DE CÁ E DELÁ

Daqui e dali, dos lugares por onde andei ou por onde gostaria de ter andado, dos mares que naveguei, dos versos que fiz, dos amigos que tive, das terras que amei, dos livros que escrevi.
Por onde me perdi, aonde me encontrei... Hei-de falar muito do que me agrada e pouco do que me desgosta.
O meu trabalho, que fui eu quase todo, ficará de fora deste projecto.
Vou tentar colar umas páginas às outras. Serão precárias, como a vida, e nunca hão-de ser livro. Não é esse o destino de tudo o que se escreve.

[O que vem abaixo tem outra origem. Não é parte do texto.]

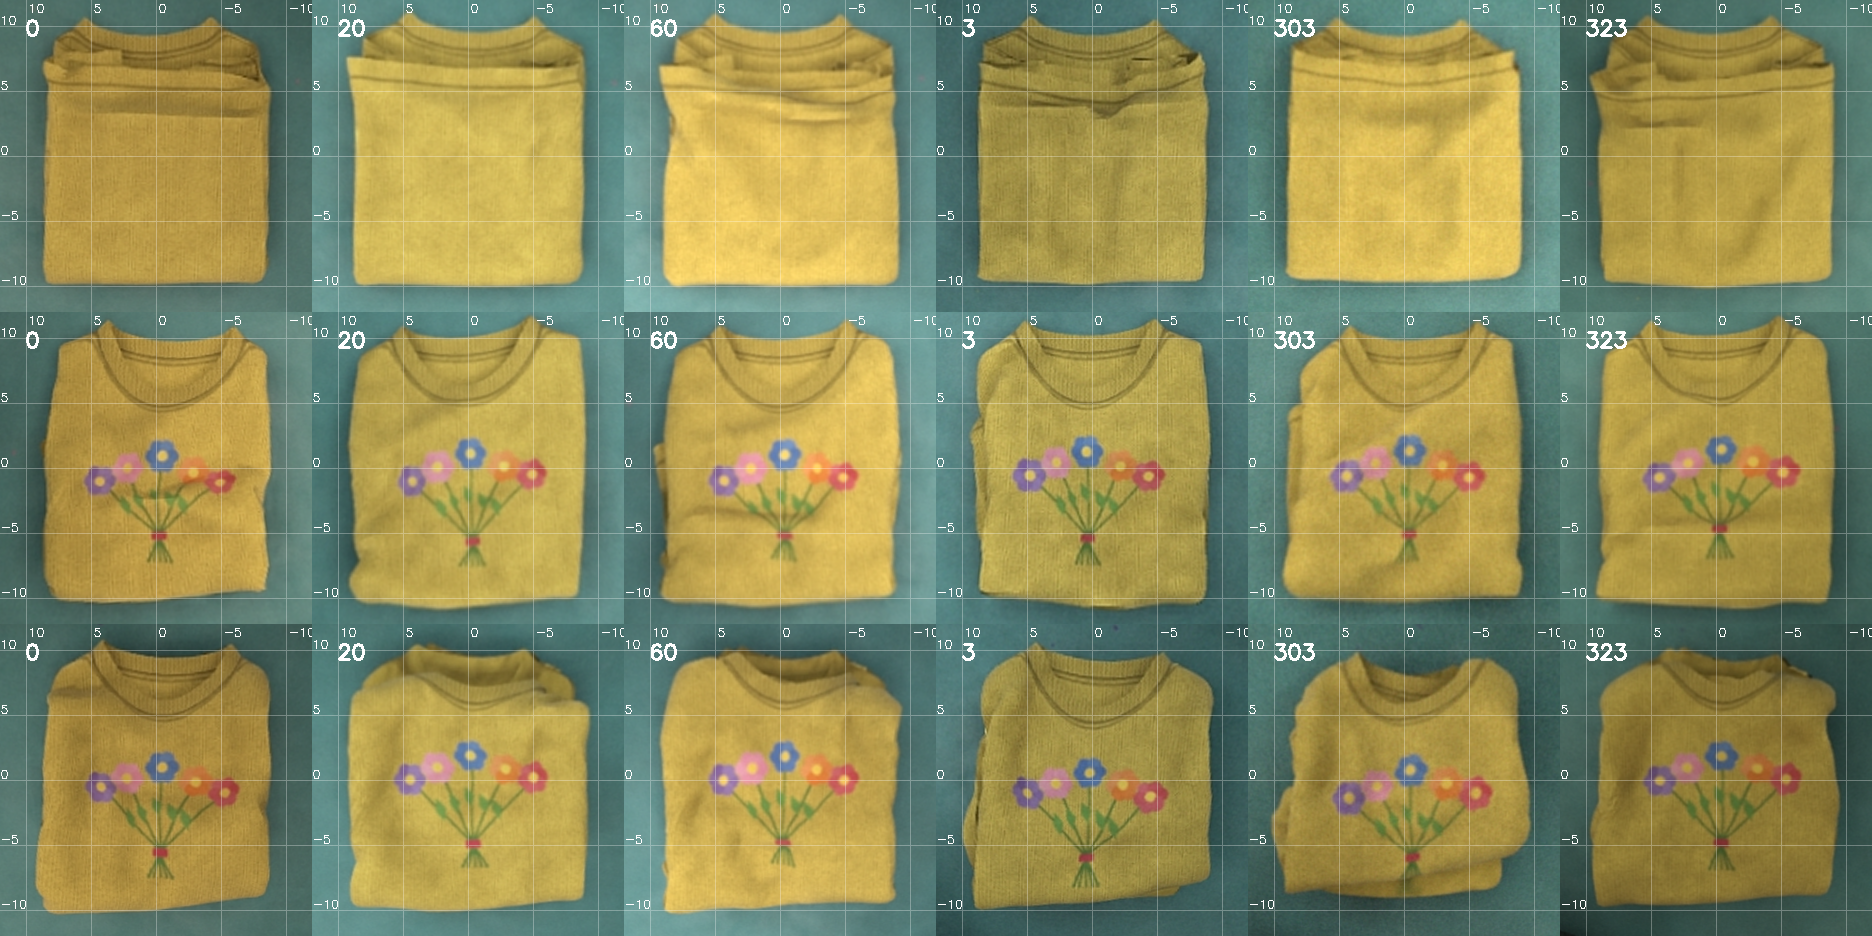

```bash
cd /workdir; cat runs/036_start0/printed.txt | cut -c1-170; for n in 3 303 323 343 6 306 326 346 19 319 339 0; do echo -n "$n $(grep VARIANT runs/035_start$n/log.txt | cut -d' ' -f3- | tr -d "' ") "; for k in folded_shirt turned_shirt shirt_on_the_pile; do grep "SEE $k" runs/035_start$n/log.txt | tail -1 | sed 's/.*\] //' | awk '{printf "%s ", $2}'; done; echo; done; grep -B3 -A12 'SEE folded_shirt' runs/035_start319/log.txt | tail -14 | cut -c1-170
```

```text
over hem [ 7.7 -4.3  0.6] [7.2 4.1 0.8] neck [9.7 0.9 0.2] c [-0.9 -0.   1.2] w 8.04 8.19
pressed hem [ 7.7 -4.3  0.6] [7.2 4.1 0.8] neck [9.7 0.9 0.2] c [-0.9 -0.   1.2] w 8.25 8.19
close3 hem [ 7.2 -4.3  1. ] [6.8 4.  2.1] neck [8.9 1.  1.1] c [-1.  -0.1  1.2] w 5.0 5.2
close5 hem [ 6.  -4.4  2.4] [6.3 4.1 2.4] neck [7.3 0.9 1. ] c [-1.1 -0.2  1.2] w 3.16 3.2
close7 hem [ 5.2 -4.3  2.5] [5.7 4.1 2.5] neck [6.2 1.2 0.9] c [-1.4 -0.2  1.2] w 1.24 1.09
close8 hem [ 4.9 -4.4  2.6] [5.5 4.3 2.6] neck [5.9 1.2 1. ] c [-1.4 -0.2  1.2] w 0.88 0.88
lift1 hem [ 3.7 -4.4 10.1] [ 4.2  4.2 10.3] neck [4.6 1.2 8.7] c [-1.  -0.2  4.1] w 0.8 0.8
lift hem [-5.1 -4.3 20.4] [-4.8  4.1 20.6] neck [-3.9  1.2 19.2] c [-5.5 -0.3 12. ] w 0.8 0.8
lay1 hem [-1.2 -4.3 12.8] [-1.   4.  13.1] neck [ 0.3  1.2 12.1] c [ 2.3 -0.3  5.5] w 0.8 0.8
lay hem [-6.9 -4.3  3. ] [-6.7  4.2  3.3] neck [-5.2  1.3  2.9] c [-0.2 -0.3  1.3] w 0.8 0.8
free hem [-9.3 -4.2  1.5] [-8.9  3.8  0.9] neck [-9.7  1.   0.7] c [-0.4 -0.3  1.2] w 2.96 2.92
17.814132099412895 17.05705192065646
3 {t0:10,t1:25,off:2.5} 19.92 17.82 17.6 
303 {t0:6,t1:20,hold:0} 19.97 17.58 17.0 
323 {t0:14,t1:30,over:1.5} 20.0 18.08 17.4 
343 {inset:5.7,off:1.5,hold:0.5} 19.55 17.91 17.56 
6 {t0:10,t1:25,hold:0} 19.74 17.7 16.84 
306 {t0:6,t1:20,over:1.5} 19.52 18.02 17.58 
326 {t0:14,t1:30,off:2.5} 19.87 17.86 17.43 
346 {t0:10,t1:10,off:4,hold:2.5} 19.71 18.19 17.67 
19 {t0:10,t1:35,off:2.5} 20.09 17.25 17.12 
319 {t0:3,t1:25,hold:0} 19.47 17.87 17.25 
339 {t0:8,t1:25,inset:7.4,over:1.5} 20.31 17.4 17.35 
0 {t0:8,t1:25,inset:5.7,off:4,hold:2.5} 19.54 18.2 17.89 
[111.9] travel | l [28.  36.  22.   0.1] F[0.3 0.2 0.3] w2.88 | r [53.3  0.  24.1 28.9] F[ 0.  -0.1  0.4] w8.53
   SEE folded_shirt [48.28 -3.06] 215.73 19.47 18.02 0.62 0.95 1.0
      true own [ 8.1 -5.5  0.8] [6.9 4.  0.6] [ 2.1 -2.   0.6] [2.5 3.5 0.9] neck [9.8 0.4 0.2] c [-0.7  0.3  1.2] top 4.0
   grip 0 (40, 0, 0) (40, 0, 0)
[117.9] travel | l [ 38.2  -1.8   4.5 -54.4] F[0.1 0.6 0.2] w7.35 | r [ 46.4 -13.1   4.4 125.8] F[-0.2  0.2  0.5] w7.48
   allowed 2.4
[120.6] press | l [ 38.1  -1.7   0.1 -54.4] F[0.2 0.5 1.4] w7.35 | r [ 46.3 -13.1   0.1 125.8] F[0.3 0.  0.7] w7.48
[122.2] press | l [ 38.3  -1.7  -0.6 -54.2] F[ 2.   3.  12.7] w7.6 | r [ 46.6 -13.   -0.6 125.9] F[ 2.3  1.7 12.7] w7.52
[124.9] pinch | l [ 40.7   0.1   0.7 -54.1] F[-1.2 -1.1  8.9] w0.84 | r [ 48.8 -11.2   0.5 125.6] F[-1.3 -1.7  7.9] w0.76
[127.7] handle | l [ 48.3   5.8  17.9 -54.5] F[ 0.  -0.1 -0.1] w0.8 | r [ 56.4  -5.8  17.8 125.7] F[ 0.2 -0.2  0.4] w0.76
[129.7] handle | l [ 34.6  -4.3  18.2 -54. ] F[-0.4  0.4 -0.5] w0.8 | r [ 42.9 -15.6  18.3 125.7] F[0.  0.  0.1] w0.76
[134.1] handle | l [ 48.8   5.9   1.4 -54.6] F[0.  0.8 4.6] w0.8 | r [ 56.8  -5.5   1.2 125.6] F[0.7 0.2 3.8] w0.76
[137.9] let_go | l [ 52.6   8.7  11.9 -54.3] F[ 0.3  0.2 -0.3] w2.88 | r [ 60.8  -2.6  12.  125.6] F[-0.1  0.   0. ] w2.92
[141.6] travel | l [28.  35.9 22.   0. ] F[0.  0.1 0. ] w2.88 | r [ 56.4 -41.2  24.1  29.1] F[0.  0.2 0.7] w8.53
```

sexta-feira, 31 de março de 2017



E pronto... Acaba aqui a saga do Tamegão. Esperemos pelo livro impresso em papel. Foi um prazer acolher o Nunes Pinto neste espaço.

António Trabulo


CARLOS NUNES PINTO




REFLEXÃO

A cada ano de saudades correspondem dez anos civis. Posso dizer, com verdade, que já estou em Portugal há quatrocentos e tal anos.
A África não estava no beirado das casas. Estava nos pingos da chuva que escorregavam do capim das cubatas, fazendo buraquinhos em auréola, assinalando pequenos territórios.
Não estava nos coleguinhas da escola, de colarinhos feitos por medida.
Estava na nudez dos troncos de homens e mulheres, na liberdade de ser essência.
Não estava nas batas, nem nas meias altas.
Estava na sola rija dos pés que pisavam sem dar pelos espinhos do caminho.
Pele dura que gretava pelo quente do sol e pelo cieiro frio da noite.
Não estava nos animais guardados em jaulas de aço.
Estava no berro de liberdade dos que pastavam tranquilos na savana, à beira do rio.
Não estava nas luzes das cidades que nos negam o sono.
Estava na luz da lua que nos ensinava os caminhos.
Não estava na brancura da neve da serra nem na brisa gelada do Norte.
Estava no calor do sol que abrasava os nossos abraços.
Não está em mim, nem em ti. Está nesta saudade que o batuque vai reclamando.